Reverse polarity protection with minimal power loss

[somuchtyler]

Hey guys,
I am trying to add reverse polarity protection to my project that is designed to run for months at a time.
I really want to use these Keystone 55 AAA battery clips, since they are so cheap.

However since there's going to be no physical way to block someone from inserting AAA batteries the wrong way I want to add reverse polarity protection.

I want minimal power loss and I am running 4xAAA batteries that would put out 4-5V in series, I got a couple questions.

1) Would it be better to use a diode with a resettable fuse? Would these two work?
https://lcsc.com/product-detail/PTC-Resettable-Fuses_RUILON-Shenzhen-Ruilongyuan-Elec-SMD1206P010TF_C20981.html
https://lcsc.com/product-detail/Switching-Diode_Nexperia-BAV99-215_C2500.html

2) or would it be better to use a MOSFET with a resistor plus zener diose? like this

[Dabbot]

I vote for a simple schottky reverse protection.

Pick a nice low voltage one and you'll hardly notice the voltage drop. Especially when you're only drawing enough to keep it running for months.

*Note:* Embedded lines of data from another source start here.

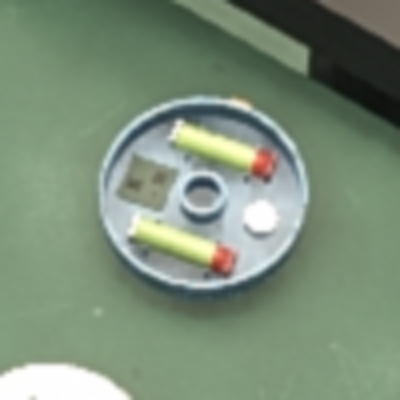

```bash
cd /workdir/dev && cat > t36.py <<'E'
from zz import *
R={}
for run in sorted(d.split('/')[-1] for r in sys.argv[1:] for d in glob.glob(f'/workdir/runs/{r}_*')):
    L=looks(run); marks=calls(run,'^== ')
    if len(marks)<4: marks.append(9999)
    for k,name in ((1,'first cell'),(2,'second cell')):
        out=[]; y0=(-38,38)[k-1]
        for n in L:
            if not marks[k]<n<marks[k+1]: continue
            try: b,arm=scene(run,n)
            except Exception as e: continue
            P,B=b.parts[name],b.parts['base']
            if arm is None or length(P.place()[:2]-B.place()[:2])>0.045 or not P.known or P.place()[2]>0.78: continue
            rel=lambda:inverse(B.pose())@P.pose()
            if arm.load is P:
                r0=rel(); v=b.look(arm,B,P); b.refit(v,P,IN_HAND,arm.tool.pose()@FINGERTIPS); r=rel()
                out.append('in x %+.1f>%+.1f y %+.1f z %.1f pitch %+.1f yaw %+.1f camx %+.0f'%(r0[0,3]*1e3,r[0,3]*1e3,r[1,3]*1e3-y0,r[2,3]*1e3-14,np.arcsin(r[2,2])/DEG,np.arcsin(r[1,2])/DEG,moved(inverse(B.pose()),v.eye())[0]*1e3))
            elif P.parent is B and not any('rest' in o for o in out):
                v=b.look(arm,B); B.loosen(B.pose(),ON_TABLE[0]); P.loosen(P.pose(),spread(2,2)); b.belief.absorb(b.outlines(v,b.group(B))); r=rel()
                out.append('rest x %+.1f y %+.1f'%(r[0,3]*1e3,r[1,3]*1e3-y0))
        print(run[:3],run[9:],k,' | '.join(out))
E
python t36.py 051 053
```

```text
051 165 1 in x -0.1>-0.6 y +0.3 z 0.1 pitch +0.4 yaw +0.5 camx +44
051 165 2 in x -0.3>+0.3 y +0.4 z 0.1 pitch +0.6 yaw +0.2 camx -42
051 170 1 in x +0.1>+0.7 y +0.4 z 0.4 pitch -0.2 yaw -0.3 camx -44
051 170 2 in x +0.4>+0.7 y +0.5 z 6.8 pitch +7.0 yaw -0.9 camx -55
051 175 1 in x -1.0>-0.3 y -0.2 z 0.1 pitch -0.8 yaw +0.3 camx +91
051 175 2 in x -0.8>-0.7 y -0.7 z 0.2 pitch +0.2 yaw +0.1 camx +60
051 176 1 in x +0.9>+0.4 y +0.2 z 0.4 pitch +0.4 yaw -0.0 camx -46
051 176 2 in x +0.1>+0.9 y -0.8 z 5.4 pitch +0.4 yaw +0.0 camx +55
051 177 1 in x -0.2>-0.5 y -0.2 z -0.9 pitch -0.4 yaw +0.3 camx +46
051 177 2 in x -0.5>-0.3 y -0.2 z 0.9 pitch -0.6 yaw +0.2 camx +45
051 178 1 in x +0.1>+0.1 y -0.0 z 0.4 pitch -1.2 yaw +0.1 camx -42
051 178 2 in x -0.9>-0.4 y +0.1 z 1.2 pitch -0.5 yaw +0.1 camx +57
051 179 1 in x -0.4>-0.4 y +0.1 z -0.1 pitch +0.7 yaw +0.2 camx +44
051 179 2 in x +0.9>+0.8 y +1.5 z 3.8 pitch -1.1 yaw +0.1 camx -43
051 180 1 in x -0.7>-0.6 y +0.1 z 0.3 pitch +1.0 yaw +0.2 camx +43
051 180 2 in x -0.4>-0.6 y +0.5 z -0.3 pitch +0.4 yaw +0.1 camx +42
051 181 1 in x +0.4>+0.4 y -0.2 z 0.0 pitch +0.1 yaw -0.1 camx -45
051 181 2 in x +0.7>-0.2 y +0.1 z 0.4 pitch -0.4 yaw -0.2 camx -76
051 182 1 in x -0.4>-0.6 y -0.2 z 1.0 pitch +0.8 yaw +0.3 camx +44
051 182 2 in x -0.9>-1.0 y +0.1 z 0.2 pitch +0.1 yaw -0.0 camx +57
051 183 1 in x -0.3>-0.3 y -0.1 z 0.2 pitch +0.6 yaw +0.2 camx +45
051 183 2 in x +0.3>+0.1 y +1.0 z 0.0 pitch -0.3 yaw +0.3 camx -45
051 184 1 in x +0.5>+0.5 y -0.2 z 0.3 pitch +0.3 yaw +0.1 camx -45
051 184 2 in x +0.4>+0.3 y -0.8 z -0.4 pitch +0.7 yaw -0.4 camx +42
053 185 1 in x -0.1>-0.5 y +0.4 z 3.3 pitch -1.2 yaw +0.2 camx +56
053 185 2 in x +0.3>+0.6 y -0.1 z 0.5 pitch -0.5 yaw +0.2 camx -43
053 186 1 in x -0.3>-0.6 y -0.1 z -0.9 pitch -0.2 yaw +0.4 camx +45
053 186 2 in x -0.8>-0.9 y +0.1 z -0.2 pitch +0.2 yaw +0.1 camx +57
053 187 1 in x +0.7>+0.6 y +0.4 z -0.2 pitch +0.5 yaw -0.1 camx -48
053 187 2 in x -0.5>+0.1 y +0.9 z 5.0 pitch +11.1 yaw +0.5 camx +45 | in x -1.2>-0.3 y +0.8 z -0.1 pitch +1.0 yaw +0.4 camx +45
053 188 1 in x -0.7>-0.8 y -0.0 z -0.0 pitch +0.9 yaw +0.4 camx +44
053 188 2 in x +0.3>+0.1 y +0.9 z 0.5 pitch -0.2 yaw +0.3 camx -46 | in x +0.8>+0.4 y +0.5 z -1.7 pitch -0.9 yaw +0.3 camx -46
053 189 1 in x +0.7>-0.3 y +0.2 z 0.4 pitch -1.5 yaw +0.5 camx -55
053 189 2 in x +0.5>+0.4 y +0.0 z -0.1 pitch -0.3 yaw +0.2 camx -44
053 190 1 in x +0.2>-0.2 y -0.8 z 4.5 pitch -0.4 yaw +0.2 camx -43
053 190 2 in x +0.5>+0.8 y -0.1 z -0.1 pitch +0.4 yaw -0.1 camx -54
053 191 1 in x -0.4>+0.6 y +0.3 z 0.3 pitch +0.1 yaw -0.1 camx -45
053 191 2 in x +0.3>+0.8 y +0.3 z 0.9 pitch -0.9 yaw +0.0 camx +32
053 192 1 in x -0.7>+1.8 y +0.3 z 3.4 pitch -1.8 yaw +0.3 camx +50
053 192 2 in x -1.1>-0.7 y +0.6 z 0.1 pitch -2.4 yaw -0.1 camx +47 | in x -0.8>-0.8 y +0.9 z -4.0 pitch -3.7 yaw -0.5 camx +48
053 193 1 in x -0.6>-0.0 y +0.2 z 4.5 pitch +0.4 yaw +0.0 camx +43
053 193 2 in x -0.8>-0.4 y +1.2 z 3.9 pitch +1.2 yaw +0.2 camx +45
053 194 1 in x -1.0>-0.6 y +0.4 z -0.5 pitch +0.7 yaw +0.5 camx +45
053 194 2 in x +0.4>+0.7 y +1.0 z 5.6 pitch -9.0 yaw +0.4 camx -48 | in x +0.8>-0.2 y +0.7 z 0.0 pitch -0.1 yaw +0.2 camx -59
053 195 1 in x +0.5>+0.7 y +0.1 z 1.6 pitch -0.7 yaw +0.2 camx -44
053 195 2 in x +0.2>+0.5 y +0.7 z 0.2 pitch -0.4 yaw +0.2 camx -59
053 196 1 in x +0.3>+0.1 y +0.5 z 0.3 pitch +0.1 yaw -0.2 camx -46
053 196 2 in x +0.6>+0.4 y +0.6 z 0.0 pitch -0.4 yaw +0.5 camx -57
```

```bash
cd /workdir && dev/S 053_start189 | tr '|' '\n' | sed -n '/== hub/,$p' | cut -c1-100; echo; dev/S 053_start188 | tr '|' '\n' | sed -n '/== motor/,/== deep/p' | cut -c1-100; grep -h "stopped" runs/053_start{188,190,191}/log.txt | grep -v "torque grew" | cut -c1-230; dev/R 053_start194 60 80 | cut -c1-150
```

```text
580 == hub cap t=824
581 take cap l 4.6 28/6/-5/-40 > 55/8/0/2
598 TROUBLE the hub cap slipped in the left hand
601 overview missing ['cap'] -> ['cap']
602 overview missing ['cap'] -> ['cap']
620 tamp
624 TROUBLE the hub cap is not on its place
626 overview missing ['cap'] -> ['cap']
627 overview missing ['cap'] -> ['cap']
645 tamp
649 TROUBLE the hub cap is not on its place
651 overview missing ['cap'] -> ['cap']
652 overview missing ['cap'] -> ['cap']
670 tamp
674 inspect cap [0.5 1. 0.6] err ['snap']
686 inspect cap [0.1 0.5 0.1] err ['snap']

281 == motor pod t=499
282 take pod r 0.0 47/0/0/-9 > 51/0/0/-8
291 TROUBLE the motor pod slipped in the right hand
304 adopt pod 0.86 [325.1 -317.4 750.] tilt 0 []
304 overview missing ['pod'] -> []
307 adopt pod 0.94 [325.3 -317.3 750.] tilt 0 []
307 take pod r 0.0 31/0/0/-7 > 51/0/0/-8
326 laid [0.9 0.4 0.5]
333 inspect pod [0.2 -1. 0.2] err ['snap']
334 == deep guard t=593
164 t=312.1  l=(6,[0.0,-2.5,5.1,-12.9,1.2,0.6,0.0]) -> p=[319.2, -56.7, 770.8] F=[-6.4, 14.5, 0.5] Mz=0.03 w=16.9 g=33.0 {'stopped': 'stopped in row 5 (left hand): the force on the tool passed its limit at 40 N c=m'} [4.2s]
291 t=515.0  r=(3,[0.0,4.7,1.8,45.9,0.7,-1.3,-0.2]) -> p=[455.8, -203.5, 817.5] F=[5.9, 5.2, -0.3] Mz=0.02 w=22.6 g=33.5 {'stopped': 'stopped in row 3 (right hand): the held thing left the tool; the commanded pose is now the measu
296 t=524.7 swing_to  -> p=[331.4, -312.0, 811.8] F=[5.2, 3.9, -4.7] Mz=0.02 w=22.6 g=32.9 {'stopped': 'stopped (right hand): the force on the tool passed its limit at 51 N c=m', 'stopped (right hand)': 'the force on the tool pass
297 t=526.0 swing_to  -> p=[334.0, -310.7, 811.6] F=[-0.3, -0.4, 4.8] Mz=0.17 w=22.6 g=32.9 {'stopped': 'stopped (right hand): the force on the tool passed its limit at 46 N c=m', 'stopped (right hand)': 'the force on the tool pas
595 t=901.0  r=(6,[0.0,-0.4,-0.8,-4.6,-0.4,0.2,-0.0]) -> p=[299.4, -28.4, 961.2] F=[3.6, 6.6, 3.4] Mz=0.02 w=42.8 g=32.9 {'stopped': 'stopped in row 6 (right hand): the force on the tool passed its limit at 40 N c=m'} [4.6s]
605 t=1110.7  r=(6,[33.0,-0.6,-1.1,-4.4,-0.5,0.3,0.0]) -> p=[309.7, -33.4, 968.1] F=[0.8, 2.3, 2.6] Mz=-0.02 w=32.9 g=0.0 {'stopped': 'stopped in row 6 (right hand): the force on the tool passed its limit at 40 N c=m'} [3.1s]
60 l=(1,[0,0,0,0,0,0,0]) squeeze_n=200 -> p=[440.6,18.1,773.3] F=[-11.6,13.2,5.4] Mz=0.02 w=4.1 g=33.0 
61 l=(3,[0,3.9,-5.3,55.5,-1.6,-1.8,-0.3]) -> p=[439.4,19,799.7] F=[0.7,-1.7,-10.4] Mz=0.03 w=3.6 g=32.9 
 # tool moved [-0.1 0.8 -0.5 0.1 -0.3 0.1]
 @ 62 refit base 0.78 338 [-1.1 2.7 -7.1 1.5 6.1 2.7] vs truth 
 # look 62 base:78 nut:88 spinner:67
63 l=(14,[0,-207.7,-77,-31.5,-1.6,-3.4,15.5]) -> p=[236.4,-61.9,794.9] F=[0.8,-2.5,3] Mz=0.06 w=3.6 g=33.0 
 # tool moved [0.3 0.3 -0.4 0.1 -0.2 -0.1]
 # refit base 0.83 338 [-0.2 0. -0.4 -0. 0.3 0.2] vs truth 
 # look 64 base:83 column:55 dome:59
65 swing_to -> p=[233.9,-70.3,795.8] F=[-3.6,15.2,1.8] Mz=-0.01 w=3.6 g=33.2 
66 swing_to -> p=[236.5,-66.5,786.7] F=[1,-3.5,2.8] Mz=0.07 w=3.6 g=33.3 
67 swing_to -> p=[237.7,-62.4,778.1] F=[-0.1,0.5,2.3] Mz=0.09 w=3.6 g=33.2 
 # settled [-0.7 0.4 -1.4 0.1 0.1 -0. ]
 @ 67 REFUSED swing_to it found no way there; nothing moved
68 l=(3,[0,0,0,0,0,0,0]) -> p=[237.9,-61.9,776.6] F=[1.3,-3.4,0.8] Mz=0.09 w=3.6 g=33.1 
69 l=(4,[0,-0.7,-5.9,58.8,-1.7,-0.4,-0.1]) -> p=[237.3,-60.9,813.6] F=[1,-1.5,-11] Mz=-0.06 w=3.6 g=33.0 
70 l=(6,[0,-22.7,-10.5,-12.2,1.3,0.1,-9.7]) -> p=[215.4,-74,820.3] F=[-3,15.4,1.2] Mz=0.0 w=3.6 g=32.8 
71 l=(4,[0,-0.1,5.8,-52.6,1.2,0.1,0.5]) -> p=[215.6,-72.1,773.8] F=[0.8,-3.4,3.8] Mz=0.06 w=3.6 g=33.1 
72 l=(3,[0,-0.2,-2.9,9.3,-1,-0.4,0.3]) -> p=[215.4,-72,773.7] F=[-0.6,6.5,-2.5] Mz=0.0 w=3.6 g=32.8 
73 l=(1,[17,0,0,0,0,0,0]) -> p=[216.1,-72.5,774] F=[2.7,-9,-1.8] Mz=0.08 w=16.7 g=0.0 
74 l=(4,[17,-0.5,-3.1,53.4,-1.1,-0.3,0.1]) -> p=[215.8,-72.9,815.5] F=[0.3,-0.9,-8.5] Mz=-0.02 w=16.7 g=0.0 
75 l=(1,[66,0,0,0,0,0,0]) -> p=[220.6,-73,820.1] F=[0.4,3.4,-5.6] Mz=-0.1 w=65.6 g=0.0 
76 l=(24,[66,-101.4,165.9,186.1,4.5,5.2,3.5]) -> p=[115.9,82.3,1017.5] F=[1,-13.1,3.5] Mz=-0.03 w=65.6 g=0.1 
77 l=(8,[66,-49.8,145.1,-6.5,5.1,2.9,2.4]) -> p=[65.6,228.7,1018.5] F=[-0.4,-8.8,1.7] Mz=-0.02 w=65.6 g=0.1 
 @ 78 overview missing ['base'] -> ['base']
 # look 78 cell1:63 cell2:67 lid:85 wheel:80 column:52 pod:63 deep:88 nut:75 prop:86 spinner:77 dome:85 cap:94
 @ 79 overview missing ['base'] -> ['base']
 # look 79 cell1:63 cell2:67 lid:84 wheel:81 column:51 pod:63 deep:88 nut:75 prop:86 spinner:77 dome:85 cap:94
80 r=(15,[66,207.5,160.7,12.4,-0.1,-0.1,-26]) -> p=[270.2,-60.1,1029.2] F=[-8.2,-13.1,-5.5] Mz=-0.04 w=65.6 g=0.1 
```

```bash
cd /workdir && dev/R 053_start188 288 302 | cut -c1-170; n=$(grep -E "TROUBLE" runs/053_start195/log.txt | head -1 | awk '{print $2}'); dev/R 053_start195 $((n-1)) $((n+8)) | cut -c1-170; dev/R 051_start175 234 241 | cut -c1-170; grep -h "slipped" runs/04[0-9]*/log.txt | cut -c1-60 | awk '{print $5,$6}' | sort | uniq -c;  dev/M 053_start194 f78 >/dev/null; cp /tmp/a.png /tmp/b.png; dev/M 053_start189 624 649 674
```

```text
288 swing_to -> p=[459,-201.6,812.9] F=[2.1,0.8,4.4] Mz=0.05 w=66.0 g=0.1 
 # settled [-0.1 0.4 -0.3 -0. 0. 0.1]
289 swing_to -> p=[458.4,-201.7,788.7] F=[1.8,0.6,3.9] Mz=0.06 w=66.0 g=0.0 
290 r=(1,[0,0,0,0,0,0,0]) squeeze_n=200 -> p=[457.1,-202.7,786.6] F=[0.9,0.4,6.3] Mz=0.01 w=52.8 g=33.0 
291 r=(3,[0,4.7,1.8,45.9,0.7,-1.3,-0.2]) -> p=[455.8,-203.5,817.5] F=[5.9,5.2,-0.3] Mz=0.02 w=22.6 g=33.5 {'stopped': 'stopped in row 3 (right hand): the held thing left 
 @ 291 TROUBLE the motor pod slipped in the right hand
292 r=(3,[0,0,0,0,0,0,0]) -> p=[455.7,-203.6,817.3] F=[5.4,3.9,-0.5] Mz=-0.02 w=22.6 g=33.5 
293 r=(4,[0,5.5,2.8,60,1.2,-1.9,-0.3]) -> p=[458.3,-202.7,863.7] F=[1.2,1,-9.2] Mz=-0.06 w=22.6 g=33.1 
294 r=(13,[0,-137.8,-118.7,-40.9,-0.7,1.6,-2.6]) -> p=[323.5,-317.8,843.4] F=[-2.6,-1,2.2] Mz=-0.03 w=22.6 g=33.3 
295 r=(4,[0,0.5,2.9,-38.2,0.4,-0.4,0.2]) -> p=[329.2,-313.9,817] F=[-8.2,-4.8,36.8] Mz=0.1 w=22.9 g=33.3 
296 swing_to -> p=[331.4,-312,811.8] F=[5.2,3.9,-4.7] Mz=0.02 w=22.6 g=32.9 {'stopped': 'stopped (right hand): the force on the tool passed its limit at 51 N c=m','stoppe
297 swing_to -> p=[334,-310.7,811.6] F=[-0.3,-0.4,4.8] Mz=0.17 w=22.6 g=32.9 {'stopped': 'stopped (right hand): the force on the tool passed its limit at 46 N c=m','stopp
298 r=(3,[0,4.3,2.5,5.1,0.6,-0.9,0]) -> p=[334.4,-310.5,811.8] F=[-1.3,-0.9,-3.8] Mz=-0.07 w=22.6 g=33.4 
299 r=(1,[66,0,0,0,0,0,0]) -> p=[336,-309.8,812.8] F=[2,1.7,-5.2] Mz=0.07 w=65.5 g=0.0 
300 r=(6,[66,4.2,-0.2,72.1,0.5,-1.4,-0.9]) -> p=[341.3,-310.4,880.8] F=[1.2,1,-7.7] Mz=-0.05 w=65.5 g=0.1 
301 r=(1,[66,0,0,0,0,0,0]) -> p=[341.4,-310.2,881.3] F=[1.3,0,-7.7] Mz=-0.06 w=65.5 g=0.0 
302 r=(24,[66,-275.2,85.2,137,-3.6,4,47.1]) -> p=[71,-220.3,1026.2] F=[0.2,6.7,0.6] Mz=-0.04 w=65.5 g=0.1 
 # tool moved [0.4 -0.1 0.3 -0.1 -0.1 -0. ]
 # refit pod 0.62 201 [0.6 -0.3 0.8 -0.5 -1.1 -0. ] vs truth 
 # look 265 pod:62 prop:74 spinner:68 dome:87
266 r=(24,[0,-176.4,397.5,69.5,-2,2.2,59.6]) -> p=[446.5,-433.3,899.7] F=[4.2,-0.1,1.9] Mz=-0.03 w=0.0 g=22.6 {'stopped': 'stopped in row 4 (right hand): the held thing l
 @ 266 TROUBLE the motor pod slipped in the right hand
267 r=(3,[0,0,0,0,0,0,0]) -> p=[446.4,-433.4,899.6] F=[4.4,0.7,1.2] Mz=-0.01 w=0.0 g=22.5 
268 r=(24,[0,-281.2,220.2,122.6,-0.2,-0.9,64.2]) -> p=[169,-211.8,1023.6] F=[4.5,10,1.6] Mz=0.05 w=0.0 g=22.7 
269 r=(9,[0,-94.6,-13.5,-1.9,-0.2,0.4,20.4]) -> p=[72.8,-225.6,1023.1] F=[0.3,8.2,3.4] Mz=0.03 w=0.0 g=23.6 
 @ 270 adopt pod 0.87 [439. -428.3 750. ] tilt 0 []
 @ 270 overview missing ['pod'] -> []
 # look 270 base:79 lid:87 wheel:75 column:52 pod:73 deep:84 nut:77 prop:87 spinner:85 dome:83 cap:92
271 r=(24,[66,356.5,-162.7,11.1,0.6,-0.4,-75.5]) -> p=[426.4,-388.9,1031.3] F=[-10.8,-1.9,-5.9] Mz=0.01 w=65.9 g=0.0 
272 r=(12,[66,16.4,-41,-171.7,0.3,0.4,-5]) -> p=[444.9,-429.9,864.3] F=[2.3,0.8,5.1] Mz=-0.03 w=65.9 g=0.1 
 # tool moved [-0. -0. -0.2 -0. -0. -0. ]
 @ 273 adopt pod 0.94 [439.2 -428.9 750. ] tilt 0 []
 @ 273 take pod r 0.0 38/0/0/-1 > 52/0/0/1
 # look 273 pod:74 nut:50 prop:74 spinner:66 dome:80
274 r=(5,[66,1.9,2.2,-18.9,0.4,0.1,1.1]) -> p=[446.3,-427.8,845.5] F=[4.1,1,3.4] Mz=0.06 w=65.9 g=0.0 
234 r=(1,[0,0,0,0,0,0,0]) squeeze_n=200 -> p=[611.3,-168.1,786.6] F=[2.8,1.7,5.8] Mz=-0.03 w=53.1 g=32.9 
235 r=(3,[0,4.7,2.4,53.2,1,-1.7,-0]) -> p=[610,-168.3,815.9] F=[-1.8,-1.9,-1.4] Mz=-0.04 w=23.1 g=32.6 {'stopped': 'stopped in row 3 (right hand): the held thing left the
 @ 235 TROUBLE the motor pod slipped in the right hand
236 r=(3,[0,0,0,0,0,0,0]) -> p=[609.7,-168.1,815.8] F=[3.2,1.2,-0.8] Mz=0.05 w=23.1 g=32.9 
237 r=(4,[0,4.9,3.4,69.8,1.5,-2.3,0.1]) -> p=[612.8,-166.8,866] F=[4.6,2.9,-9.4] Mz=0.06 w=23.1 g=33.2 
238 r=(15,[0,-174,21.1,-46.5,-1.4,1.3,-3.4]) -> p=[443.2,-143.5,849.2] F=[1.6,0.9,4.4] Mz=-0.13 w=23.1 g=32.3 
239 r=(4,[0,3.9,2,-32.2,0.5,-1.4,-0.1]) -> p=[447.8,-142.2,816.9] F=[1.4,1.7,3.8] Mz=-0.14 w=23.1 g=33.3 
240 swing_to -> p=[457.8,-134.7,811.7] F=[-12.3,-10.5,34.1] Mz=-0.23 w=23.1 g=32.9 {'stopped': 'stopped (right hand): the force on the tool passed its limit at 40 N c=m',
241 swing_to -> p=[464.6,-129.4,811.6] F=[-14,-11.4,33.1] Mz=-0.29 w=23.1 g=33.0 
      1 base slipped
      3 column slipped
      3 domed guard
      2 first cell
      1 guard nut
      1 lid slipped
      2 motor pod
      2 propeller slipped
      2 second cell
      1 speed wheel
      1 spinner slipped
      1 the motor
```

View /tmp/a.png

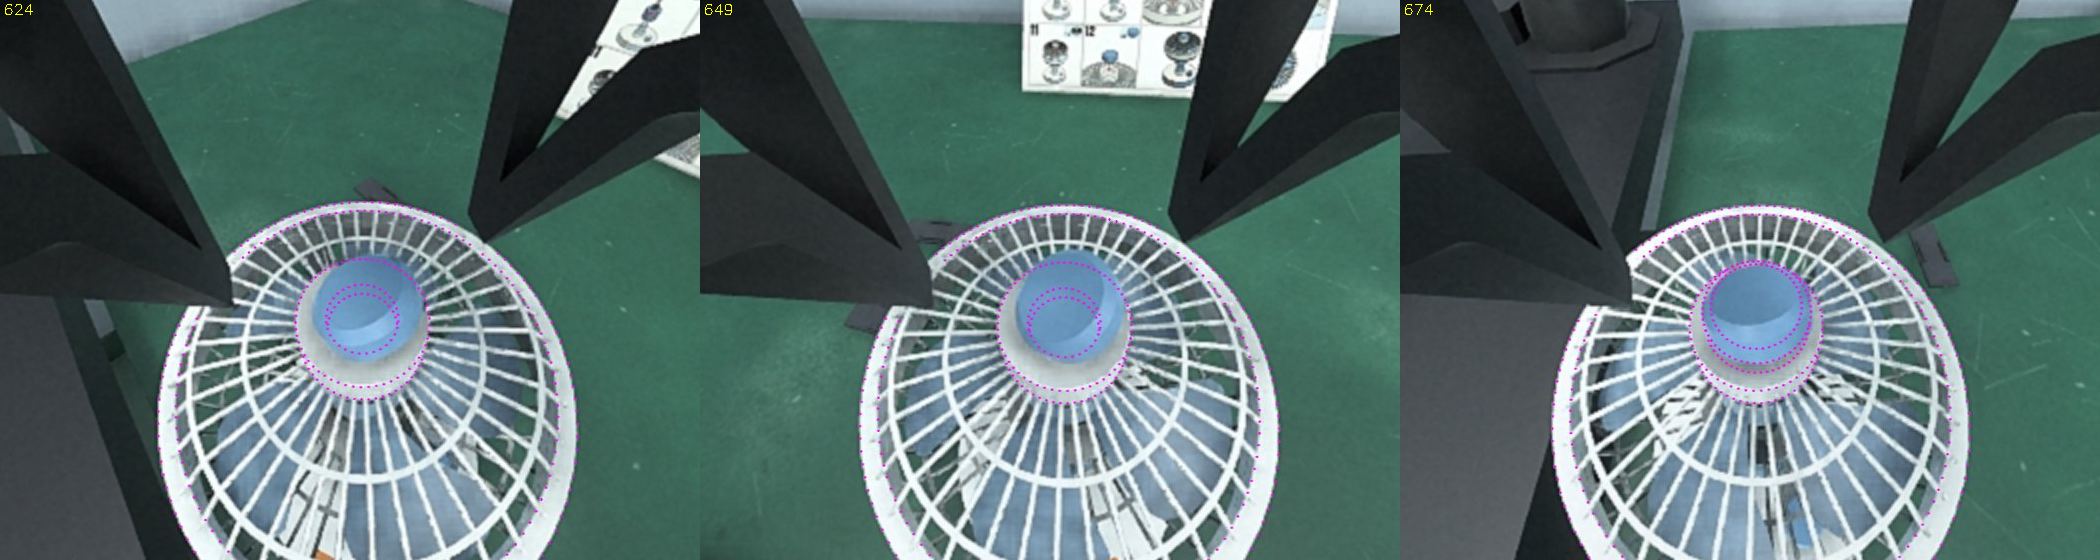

I'm assuming you're using NiMH, judging by the 4-5V remark? The voltage will remain level through the discharge cycle, so you won't need to worry about a schottky in the mix.

[Nusa]

Or you could price out a proper pc pin 4 AAA holders and compare it to the price of 8 clips plus whatever protection components you decide on. Are they really too expensive to consider?

Or you could find some fiber washers of the right size and glue them on the positive contacts so that only the positive button on a battery can engage the contact.

Another method would be to use a bridge rectifier, which means the circuit will work regardless of which way the batteries are inserted. Assuming the entire set is in the same direction, of course...that's another argument for a proper holder.

[somuchtyler]

I'm assuming you're using NiMH, judging by the 4-5V remark? The voltage will remain level through the discharge cycle, so you won't need to worry about a schottky in the mix.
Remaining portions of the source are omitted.